El siglo XIX se vio agitado, en sus tranquilas maneras, con la llegada de la Revolución Industrial, una suerte de movimiento que había surgido para iniciar un proceso de cambio y mejoría en las vidas de las gentes de la época. Aquellos años abandonaron rápidamente sus lejanas costumbres, recibiendo, con entusiasmo y admiración, la aparición de un nuevo caudal intelectual que alteraba todos los órdenes establecidos hasta el momento. Aquella sociedad que vivía entregada al cultivo, a la producción manual y los largos e interminables trayectos por tierra y por mar, encontró que las vistosas máquinas, que llevaban tiempo construyéndose en el ideario de personajes avezados, se presentaban ante todos dispuestas a iniciar una nueva era.

Uno de los grandes avances de aquel período fue el desarrollo de la máquina de vapor.

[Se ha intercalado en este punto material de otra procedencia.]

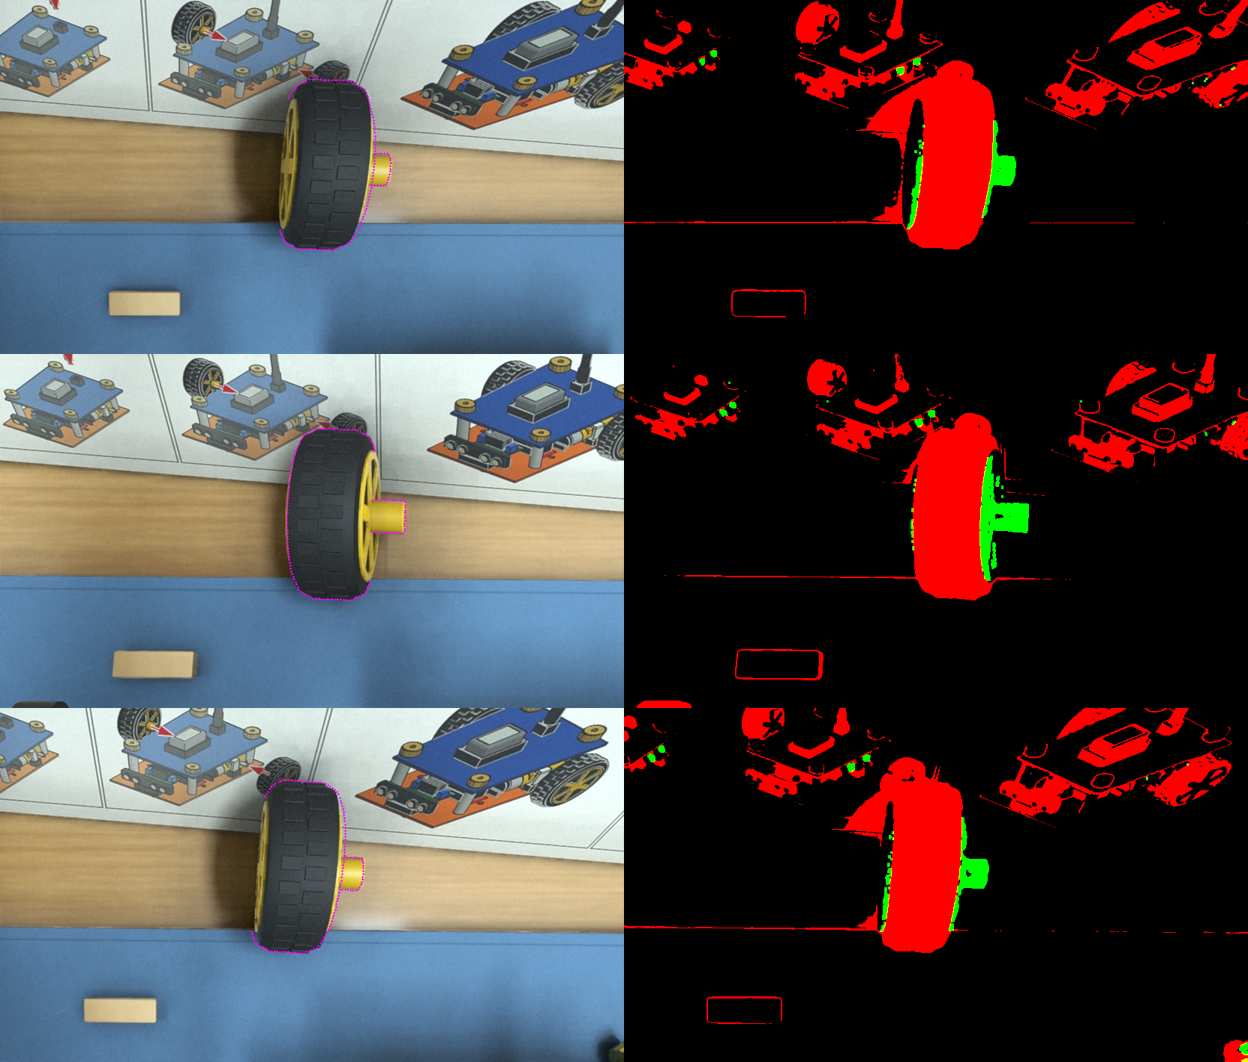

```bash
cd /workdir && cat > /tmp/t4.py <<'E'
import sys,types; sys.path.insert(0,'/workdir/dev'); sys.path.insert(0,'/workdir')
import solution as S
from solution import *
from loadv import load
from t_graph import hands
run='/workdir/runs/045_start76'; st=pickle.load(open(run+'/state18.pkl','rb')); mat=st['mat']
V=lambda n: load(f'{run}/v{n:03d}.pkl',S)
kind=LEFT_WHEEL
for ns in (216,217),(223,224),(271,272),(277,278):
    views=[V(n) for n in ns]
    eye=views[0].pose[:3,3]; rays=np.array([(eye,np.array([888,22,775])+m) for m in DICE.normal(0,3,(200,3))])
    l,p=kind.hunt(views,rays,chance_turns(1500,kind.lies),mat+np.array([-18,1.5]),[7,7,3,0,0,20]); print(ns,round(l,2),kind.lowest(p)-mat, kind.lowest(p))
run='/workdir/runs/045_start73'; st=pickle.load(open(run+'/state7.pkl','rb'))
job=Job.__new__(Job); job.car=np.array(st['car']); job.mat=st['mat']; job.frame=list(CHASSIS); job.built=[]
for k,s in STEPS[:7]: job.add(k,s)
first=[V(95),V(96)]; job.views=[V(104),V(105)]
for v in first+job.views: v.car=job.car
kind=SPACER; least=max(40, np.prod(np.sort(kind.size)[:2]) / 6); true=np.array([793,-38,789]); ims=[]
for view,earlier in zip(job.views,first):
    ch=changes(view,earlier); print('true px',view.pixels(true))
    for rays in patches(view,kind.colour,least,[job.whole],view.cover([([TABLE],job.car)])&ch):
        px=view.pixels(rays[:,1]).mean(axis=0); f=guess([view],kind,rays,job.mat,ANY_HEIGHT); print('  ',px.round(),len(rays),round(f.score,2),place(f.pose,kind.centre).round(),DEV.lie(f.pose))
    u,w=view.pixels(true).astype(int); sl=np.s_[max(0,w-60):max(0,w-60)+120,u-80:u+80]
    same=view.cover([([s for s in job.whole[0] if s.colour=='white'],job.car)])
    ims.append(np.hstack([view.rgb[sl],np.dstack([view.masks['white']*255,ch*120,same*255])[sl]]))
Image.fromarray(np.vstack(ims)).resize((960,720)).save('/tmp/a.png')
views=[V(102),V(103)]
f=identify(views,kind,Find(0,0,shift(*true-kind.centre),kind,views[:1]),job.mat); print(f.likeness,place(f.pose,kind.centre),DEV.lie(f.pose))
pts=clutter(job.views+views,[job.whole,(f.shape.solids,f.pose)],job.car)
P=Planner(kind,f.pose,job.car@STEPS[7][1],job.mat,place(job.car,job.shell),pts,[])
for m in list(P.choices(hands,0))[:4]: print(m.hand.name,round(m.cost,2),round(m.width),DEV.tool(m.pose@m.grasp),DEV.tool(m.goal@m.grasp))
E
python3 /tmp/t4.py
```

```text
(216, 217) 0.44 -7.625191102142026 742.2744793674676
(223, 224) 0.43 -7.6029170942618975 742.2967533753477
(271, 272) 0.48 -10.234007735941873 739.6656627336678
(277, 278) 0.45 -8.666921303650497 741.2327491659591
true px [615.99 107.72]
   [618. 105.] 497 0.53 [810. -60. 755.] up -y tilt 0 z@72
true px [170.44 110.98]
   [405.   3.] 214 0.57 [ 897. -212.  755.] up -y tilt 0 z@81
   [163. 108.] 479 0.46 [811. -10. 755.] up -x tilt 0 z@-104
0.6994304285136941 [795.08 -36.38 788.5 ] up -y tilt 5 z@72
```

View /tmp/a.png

Gracias al impulso que la fuerza de estos ingenios ofrecía, el mundo de aquellos años alcanzó una mejoría en las comunicaciones que transformó las sociedades de los diferentes continentes. Los países comenzaron a mirar más allá de sus fronteras, dirigiendo su atención a los escondidos mundos de la vistosa y pintoresca zona oriental. China o Japón aparecieron ante el ciudadano tranquilo como el destino que era necesario explorar, si se quería alcanzar nuevas realidades que permitieran elevarse por encima de lo conocido. Consecuencia de este movimiento fue la aparición de máquinas de vapor más rápidas y potentes, que iniciaron la construcción de medios de transporte veloces y confiables. Los nuevos barcos, trenes, vehículos de tierra, que comenzaron a recorrer enormes distancias en tiempos cada vez más reducidos, se vieron impulsados con los avances en el estudio de la electricidad, y el resultado fue un continuo movimiento entre personajes de unos a otros lugares.

Efectivamente, las nuevas posibilidades que ofrecían los variados artilugios que surgían cada día, como el telégrafo o la iluminación eléctrica, iniciaron una nueva actividad comercial donde lo recóndito, lo misterioso, lo ignoto de los lejanos países, quedaba a distancias de alcance cercano. Rápidamente, el mundo dirigió su atención a los llamativos escenarios orientales, donde una suerte de variados y coloridos productos se presentaban como objetos a conseguir, y por los que había que esforzarse en alcanzar acuerdos que permitieran trasladar los nuevos descubrimientos a los lejanos países compradores. La seda, la porcelana, las especias, costosas telas o productos de ornamento para los hogares, se convirtieron en artículos de común circulación, que todos deseaban adquirir, y que suponían elevados ingresos a los comerciantes entregados a su transporte. Pero un producto nuevo, llamativo, agradable y exótico, se presentó por encima de todos: el té.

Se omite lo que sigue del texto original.